Thoughts? Well, I don't really have a dog in this fight, but since you invite comments, here goes.
1. A communion means a fellowship of churches which teach the same doctrine, teach the same morality (including teaching on sex and marriage), have the same interchangeable ordained ministry, have essentially the same liturgy and sacraments, and understand baptism and eucharist in the same way. By this standard, the Roman Catholic Church and the 21 or so uniate Catholic churches are one communion because they recognise the Pope as Christ's Vicar; and the Orthodox Churches of the East are a communion as well, bound to the same understanding of moral teaching, ordination and liturgy.
But the Anglican churches are not a communion because: different churches have radically different understandings about sex and marriage (TEC thinks same-sex 'marriage' is a graced state of being; African Anglicans think it will send you to hell); some Anglicans churches ordain women to the presbyterate and episcopacy, others don't recognise women's orders; it is very difficult to see Anglican liturgy as uniform throughout the Anglican world (even within some provinces), and Anglicans seem to hold radically different ideas about the eucharist, from Zwinglian to transubstantiationist, and nobody can arbitrate on any of these issues. You have no authority beyond the merely local.
So Anglicans are not a communion and haven't been one since at least 1975. At most, they are a federation of historically related churches which have now diverged radically in many ways.
2. I don't understand this fixation with the Archbishop of Canterbury as the 'head' of Anglicanism, or the idea that somebody could be parachuted in from Nigeria or wherever to have that role. The Archbishop of Canterbury has to be a subject of King Charles and he has a constitutional role within the government of the United Kingdom, as well as the Province of Canterbury. The job can't be farmed out to some American or Indian. The obsession with England looks to me to be the dying embers of Victorian imperialism, when global Anglicanism was really established, and it's time to get rid of such infantilism. Even Rome has broken free from the long deadly grip of Italian ecclesiastical and secular politics on the papacy. The British Empire is dead, and vastly more Anglicans are found in West and East Africa than in the old country. So if Anglicans want to continue as a global fellowship and not as the remnants of empire, choose a president from among yourselves, and let the English get on with the job of burying their old church. Under their present incumbent, they seem to have made enormous progress toward that goal.

Pax et bonum
William Greenhalgh

Ms Liz said...

Mark, thanks for both contributions. Over a cup of tea I've been enjoying your article link -and- the article linked to from your article. The latter I'll quote from shortly...
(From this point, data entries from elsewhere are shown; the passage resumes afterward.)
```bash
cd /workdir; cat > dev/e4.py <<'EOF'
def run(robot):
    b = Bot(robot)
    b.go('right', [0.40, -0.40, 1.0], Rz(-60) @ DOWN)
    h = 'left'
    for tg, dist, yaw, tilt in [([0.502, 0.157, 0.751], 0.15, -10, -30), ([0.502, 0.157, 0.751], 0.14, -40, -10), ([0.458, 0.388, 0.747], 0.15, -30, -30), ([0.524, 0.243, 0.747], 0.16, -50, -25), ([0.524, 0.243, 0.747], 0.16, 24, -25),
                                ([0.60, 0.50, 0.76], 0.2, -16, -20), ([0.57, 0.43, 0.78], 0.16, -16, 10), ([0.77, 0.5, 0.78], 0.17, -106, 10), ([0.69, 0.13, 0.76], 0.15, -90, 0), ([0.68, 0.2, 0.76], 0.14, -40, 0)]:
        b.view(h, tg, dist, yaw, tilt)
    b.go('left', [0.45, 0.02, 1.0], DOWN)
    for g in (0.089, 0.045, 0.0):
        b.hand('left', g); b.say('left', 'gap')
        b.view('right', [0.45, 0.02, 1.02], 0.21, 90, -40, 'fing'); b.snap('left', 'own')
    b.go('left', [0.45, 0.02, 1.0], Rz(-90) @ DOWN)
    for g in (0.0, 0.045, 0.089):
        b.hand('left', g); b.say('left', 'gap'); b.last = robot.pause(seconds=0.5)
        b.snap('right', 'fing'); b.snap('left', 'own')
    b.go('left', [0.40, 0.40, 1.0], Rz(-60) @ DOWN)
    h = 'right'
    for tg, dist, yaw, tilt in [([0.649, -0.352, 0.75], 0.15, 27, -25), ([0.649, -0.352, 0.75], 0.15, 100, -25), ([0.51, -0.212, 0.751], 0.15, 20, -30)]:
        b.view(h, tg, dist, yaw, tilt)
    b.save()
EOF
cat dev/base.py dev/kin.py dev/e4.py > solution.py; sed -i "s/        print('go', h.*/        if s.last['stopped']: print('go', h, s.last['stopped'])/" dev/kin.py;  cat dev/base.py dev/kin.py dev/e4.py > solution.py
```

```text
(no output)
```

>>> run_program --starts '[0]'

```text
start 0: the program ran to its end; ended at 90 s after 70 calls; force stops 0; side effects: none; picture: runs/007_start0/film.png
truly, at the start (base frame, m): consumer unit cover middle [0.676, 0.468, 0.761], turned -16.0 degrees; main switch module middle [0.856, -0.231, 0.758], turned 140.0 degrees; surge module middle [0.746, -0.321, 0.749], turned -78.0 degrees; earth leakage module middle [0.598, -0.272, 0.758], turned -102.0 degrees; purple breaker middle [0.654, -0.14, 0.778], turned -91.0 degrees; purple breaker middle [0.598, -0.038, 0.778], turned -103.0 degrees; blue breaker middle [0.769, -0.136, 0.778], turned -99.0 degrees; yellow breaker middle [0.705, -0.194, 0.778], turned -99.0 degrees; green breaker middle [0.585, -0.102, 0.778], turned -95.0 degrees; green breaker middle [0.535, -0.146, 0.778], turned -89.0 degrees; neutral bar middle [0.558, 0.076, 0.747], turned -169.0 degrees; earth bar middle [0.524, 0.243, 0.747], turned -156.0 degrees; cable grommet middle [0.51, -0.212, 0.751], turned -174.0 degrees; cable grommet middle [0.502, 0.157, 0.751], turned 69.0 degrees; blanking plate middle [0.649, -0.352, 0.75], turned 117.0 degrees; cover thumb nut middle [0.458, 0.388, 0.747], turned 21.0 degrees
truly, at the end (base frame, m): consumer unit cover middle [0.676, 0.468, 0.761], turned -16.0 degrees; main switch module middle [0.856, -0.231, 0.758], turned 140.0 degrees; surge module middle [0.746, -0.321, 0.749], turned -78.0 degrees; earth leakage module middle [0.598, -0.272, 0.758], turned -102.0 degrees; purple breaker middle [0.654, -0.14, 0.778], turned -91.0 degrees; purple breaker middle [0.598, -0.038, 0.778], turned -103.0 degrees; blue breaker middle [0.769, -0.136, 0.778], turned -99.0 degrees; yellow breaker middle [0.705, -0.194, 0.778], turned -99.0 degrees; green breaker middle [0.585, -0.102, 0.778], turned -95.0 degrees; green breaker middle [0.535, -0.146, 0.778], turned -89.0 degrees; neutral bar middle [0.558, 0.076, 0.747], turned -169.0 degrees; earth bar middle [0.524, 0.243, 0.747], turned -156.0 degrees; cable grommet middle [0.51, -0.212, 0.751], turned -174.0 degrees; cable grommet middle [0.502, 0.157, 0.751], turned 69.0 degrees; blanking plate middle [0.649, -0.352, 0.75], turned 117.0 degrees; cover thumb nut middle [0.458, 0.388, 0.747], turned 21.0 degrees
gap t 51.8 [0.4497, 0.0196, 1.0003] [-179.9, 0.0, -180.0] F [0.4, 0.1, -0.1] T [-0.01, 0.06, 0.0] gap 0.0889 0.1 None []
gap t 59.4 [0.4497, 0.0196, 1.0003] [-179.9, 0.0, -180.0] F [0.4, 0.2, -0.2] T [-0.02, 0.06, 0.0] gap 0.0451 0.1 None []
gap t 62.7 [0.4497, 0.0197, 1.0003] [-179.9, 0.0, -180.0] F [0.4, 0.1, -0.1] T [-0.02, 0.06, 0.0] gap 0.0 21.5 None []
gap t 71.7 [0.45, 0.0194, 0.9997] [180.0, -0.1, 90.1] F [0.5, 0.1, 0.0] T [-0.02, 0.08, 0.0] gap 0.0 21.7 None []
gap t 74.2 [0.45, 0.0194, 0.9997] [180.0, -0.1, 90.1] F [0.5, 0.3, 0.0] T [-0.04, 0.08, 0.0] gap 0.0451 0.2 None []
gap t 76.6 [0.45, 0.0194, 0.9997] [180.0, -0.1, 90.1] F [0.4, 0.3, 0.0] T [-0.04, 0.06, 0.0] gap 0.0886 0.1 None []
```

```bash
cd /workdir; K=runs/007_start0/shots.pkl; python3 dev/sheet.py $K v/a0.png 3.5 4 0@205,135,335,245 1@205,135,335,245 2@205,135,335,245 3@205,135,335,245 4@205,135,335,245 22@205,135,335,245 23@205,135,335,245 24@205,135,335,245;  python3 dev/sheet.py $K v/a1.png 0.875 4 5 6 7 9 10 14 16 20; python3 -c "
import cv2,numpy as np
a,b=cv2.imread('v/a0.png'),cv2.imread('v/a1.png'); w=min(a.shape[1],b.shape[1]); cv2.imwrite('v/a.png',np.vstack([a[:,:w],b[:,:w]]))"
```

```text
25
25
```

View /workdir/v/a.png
But first, from William's comment, "let the English get on with the job of burying their old church".

*

A Very Fertile Death......

I saw William's comment immediately after reading this passage:

"The great irony of course is that, while the Israelites grumbled about being in the wilderness, God provided for them. They received manna to eat, they were commanded not to work but to rest, they could see God’s presence physically leading them through the wilderness during those 40 long years. The wilderness was a time when the people deepened their relationship with God, when they received God’s commandments that would define them, when they had to trust God because they could no longer rely on their own resources. Entering the wilderness was a kind of death – but a very fertile death, out of which came transformation. Entering the wilderness was essential for the people of God then – and it is essential for us today.

From: Why we need an anti-growth coalition in the Church of England

https://thisestate.blogspot.com/2024/12/why-we-need-anti-growth-coalition-in.html

*

Thanks Mark and William! ~Liz

Mark Murphy said...

Dear William,

Given your hostility to all things Anglican - as well as human divetsity in general, including it's presence within theological forms - I do wonder why you comment here so often.

Anonymous said...

Mark, I thought it was obvious: out of my love for the truth and my desire that all should be saved. Also because Peter isn't thin-skinned about disagreements, he just likes people to be polite.. I have analysed Peter's use of the word 'communion' with respect to doctrine, sexual morality, holy orders, sacraments, liturgy, and authority, and concluded that since about 1975 global Anglicanism has ceased to be a communion (an international fellowship of churches with interchangeable ministry and common doctrine and liturgy). If there are errors in my reasoning and facts, please feel encouraged to discuss them. I'm not interested in ad hominem comments.
And do not imagine I am "hostile to all things Anglican". Nobody here quotes C. S. Lewis more than I do, especially his defence of Natural Law in "The Abolition of Man", and his defence of supernaturalism and repudiation of materialism in "Miracles". Strangely you can meet self-described Anglicans today who don't know that Natural Law thinking has always been central to Anglican thought since before the time of Hooker. Anglican thought really only began to diverge from the Great Tradition in the 19th century when Hegelian idealism took root in England and the United States and after that came the inevitable floodgates of liberalism. St John Henry Newman was sctually very grateful for his historic Anglican formation because it rooted him in the Church Fathers; but his prediction in his 'Biglietto' speech of where Anglicanism proved very prescient.
Pax et bonum
William Greenhalgh

Anonymous said...

Liz, North Africa from Morocco to the border of Egypt was once the Bible Belt of the Church of the West, giving us Tertullian, Perpetua and Felicity, Cyprian and Augustine. Where is it now? Death isn't always followed by resurrection, at least in this world. Beware of facile and unreflective use of the Old Testament, such as you will find in "Thinking Anglicans ". The wilderness was also a time of severe chastisement for sexual and other apostasy according to Numbers and Deuteronomy, while Hebrews recalls that none of the exodus generation except Joshua and Caleb made it into the promised land. As Paul reminded the Corin3, the rest left their bodies in the desert. Sometimes these "thinking Anglicans " show a disturbing inability to read the Bible.
Pax et bonum
William Greenhalgh

Mark Murphy said...

"Mark, I thought it was obvious: out of my love for the truth and my desire that all should be saved."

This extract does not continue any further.